When people don’t benefit meaningfully from wildlife, as is the current case, they would rather poach it. The other lesson learnt is that the ban on international trade in ivory and rhino horn has never saved a single elephant or rhino. While the rhino horn and ivory trade bans are in force, the media is awash with cases of elephant and rhino poaching weekly, including seizures of illegally traded ivory and rhino horn.

The UN agency CITES has about two years to correct this half-century-old mistake by starting negotiations for the resumption of ivory and rhino horn trade.

The coronavirus-driven urgent need to start negotiations for ivory and rhino horn trade to generate much needed income to save Southern African wildlife comes at a time when almost all pro-sustainable use Southern African countries, except Mozambique, have gone on reservations in protest of CITES’ continued unreasonable blockade on international trade in live wildlife and products.

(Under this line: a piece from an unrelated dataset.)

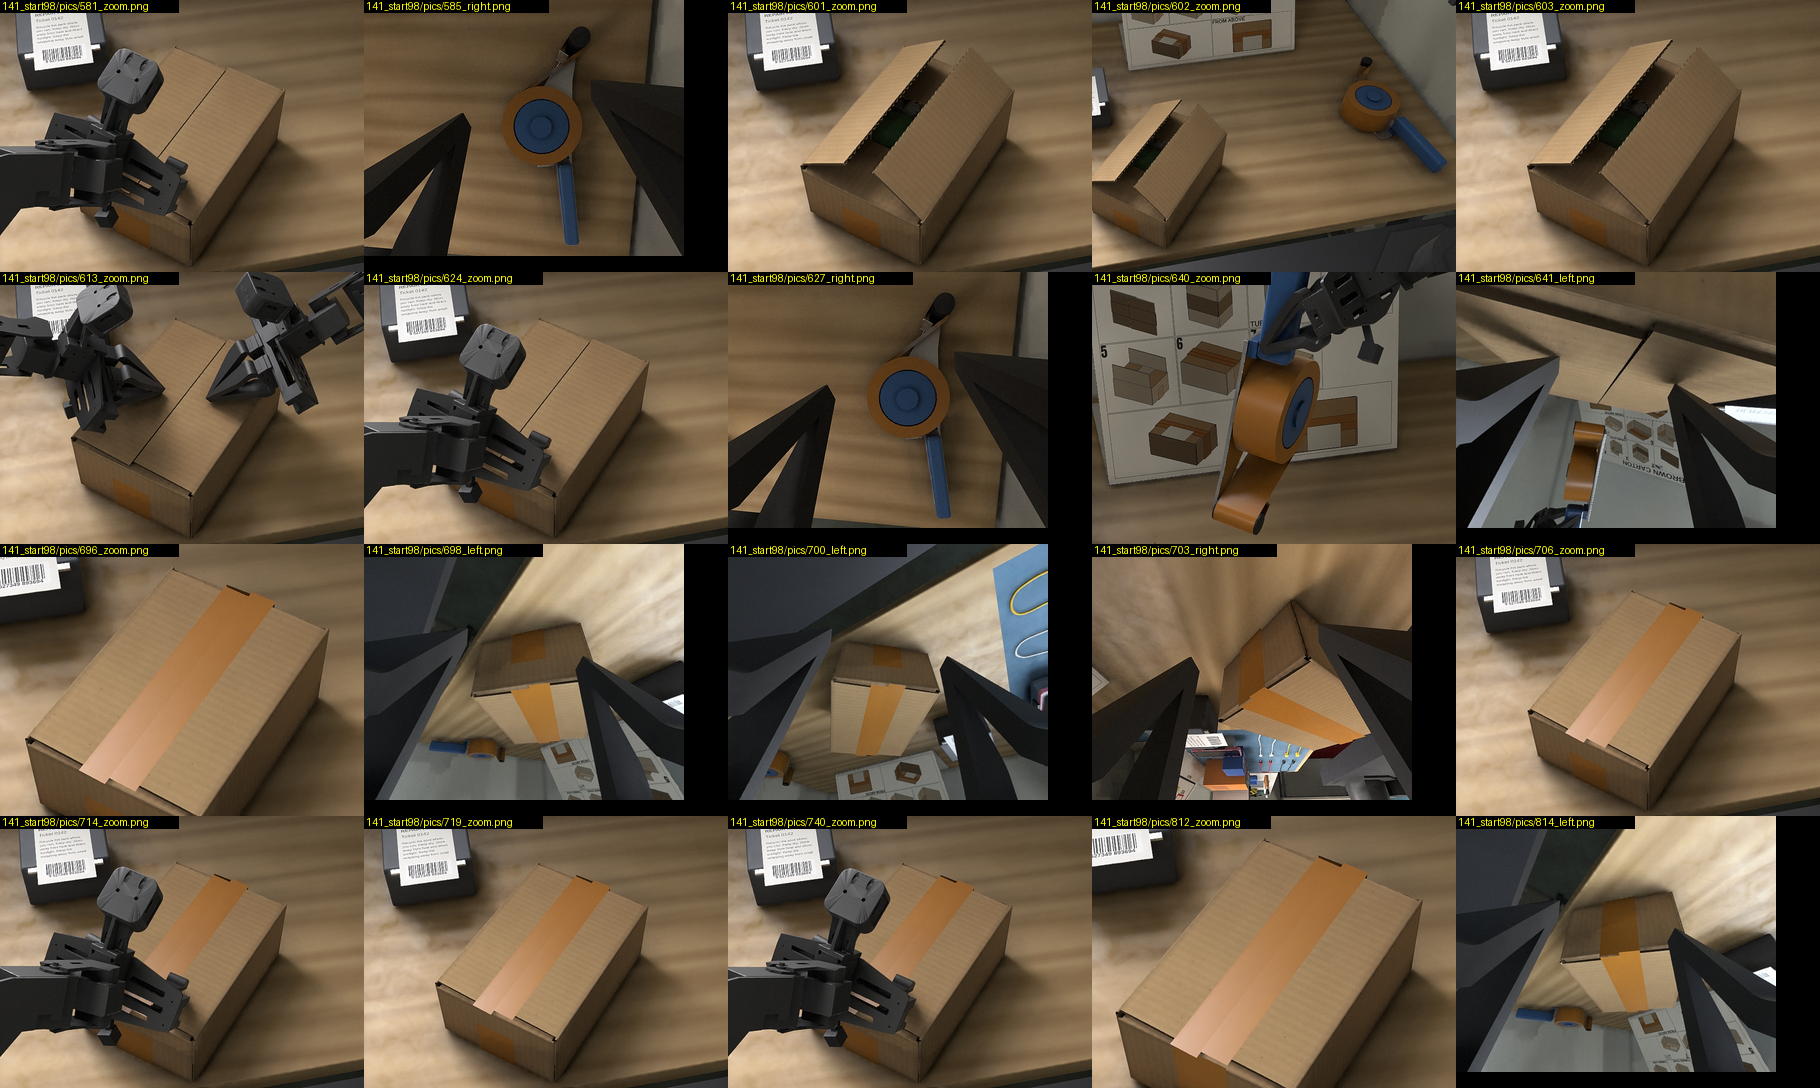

Accordingly, on November 26, 2019 eight Sadc countries made formal declarations refusing to accept more of CITES’ unfair, harmful and prohibitive trade rules dealing with wildlife and wildlife products. They dismissed the CITES voting process and prohibitive trading rules as “tainted, rigged and not free and fair” and protested by going on reservations. According to various articles of the Convention, a reservation over a particular species means that a protesting country would no longer have to adhere to CITES rules with respect to trade in a particular species. They would no longer be restricted from trading in the species and their products with other countries that also claim the same reservation, or non-members of the Convention. The reservations were on the elephant, giraffe and rhino.

Meanwhile, very reliable sources from Southern African governments recently said that the UN CITES agency has since “taken note of the reservations.” This means that CITES considers the eight Southern African countries’ reservations on the elephant, giraffe and rhino valid and correctly submitted.

Sadly, some animal rights-influenced super power Western nations are lobbying for the reversal of the reservations. This issue will be discussed at the CITES Animals Committee to be held in June 2020 via a teleconference, because of coronavirus travel bans.

Emmanuel Koro is a Johannesburg-based international award-winning journalist who has written extensively on environment and development issues in Africa for the past 27 years.